Governors and state legislators are adopting state laws and regulations to sabotage the work of "navigators," the community organizations that will help consumers sign up for care.

Republican governors in 21 states are already denying more than 5 million people health care by refusing to expand Medicaid. Navigator suppression is another way for the Obamacare haters to pile on and limit the reach of the law.

Navigator Sabotage. In a new report, Health Care for America Now conducted a detailed review of the most egregious laws and regulations found in 13 selected states: Arkansas, Florida, Georgia, Iowa, Illinois, Indiana, Maine, Missouri, Montana, Ohio, Tennessee, Texas and Wisconsin. These states are home to 17 million people without health insurance who are eligible for coverage under the health care reform law--fully 41 percent of the nation's uninsured.

The excessive requirements we found include such things as residency rules, extra fees, additional and unnecessary training requirements, superfluous certification exams, and prohibitions against navigators talking with consumers about the benefits offered by different plans. These measures constitute direct interference in the enrollment process.

We are witnessing navigator suppression, and the Republicans' objective is simple: deny the rights of millions of Americans to get the health care they need and interfere with the effective implementation of the Affordable Act..

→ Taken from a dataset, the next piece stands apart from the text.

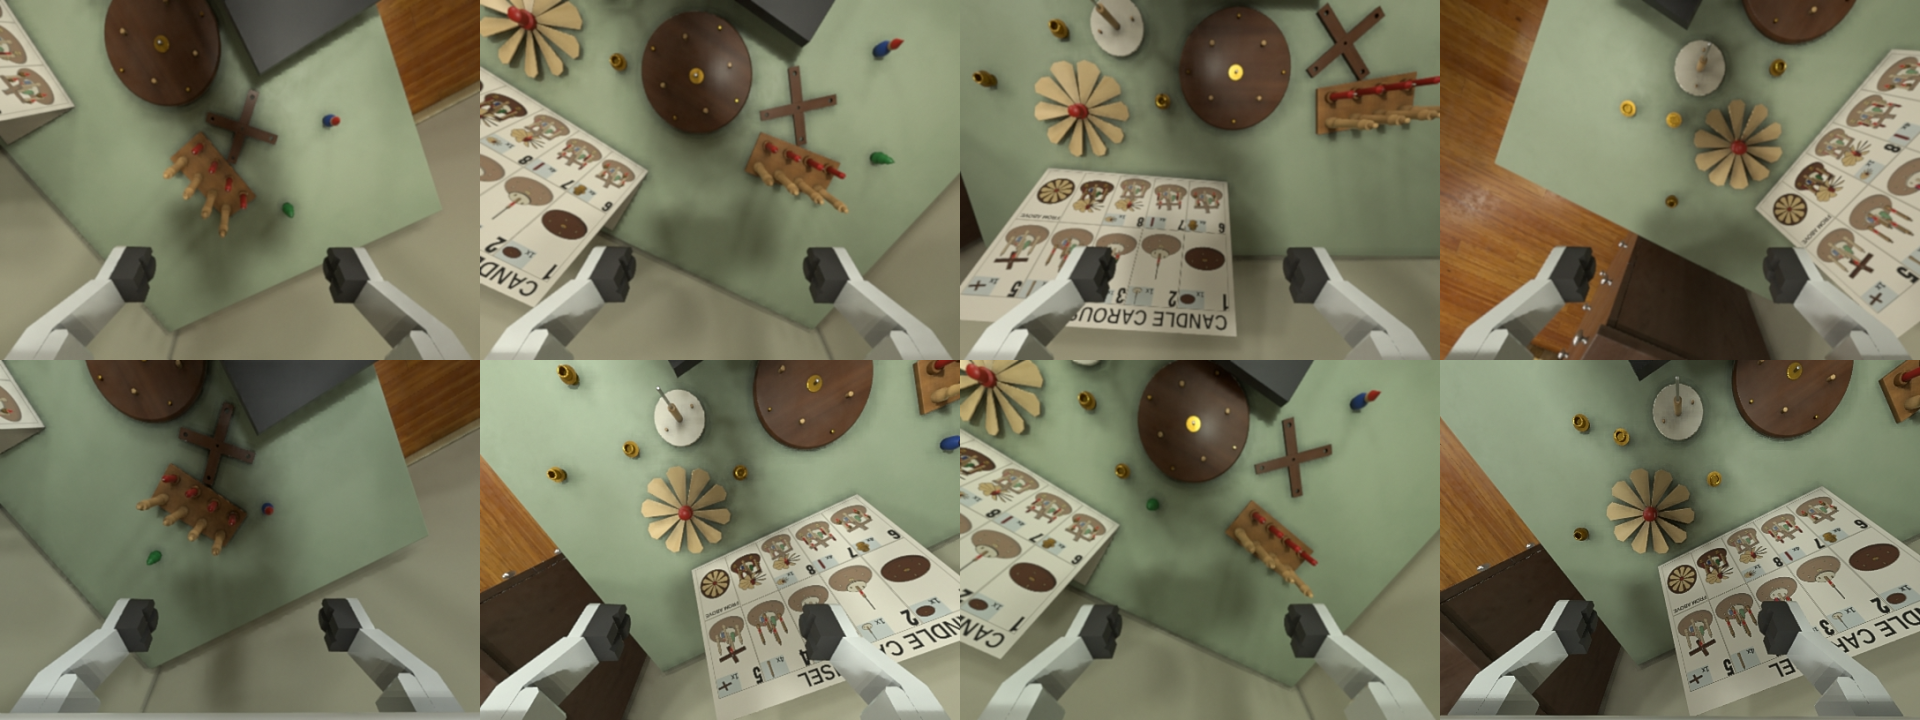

For example, in Missouri, state and local officials are barred from providing any assistance to an exchange. In Florida, the Department of Health released a directive prohibiting navigators from conducting outreach at any of the county's 67 health departments. Fortunately, two big counties, Broward and Pinellas, are fighting back and ignoring the order.

And just this month, Texas Gov. Rick Perry ordered the Insurance Commissioner to write new navigator regulations that require, among other things, that navigators complete 40 hours of training in addition to the 20 hours required by the ACA and then pass a "rigorous" state exam. Perry is even trying to limit the hours of navigator operations to 8 a.m. to 5 p.m. None of these rules is going to help get people covered in Texas, which has the nation's highest percentage of uninsured residents."


I don't suppose that Texas congressman you blabbed about mentioned any of that, huh?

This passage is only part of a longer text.